Aldilà delle necessarie competenze quello che spesso viene dimenticato o non preso in considerazione è il ruolo e le qualità specifiche della persona nel suo ambiente di lavoro. Leggendo il breve resoconto della conferenza «KMWorld 2000» presentato da ABRAM (2000), si può osservare come l'interesse si sia spostato dal fronte delle strategie di knowledge managment al ruolo delle persone nell'ambito di queste stesse strategie.

È tuttavia stato rilevato il fatto che problemi come la mancanza di tempo, il turnover e la distanza tra i collaboratori inibiscono il progredire dei processi di knowledge managment avviati. La tendenza a sostituire i team di lavoro con team virtuali collegati grazie alle tecnologie telematiche fa sì che le persone, non sentendosi pienamente coinvolte, si concentrino maggiormente sul loro lavoro più che sul condividere ciò che sanno o apprendono.

Le conoscenze interpersonali giocano un ruolo fondamentale nel facilitare la comunicazione, tanto che qualcuno ritiene utile creare e favorire momenti di socializzazione all'interno dell'ambiente di lavoro.

Lo stesso effetto negativo si ha in presenza di un eccessivo carico di lavoro, che comporta la necessità di non assumere come prioritario lo scambio di conoscenze, ma di concentrarsi solo sui problemi ritenuti di primaria importanza. Si rileva che il principale motivo che porta alle dimissioni dei lavoratori è la convinzione da parte loro che l'azienda non stia valorizzando al meglio i loro talenti. Questo comporta la ricerca di migliori opportunità in altre realtà lavorative. Sullo stesso piano è anche l'effetto che può avere l'incertezza riguardante le strategie dell'azienda relative sia allo sviluppo della stessa che alla trasformazione delle competenze dei dipendenti. Un senso di instabilità che favorisce l'allontanamento dei lavoratori i quali portano con sé le conoscenze che hanno acquisito privando l'azienda di una parte del suo patrimonio conoscitivo.
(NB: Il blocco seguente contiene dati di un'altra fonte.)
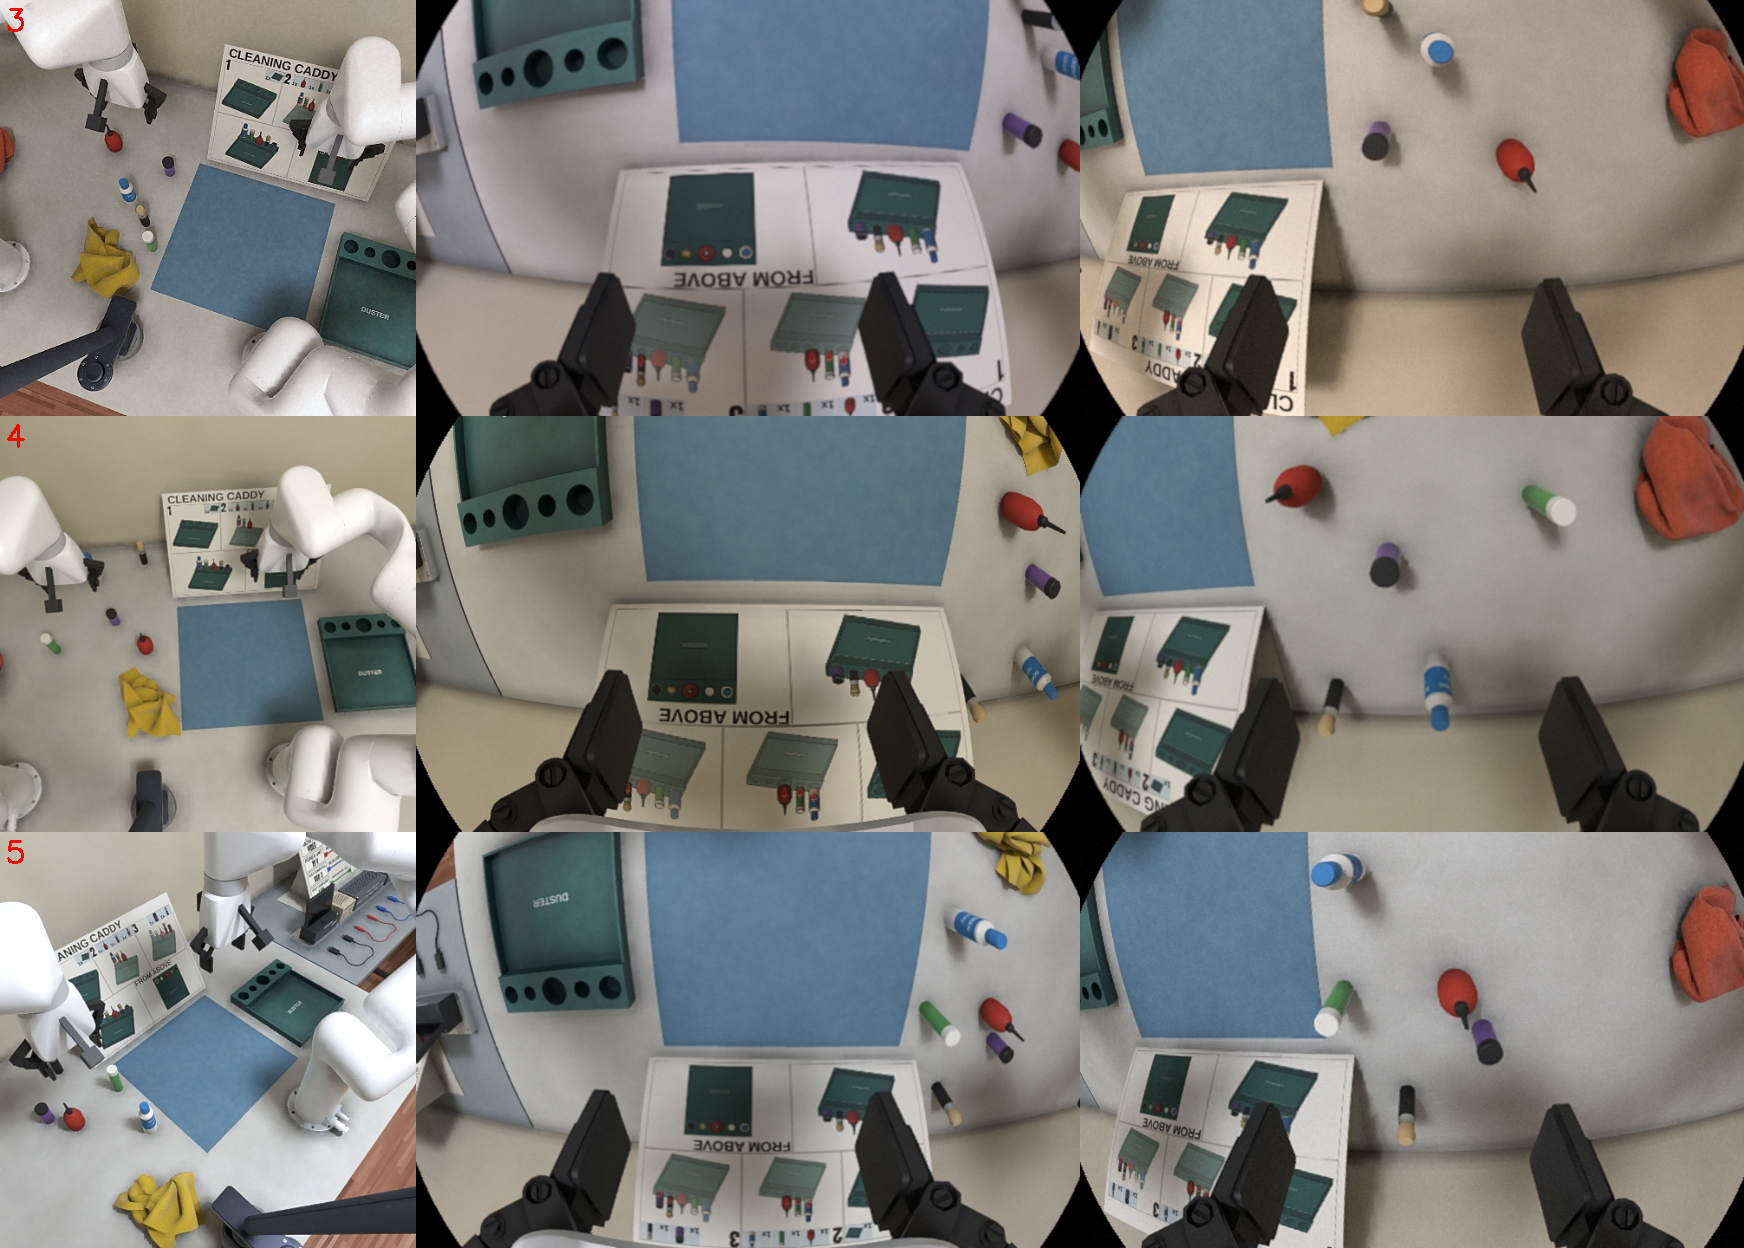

Proprio di fronte a queste problematiche è facile capire perché il cosiddetto apprendimento continuativo venga ritenuto anch'esso uno strumento del knowledge managment. La possibilità di preparare e mantenere aggiornati i dipendenti (sia vecchi che nuovi) in maniera rapida ed efficace permette sia di dare maggiore valore al lavoro svolto dalla persona, sia la possibilità di sostituire, con maggiore efficacia, l'eventuale dipartita di un dipendente.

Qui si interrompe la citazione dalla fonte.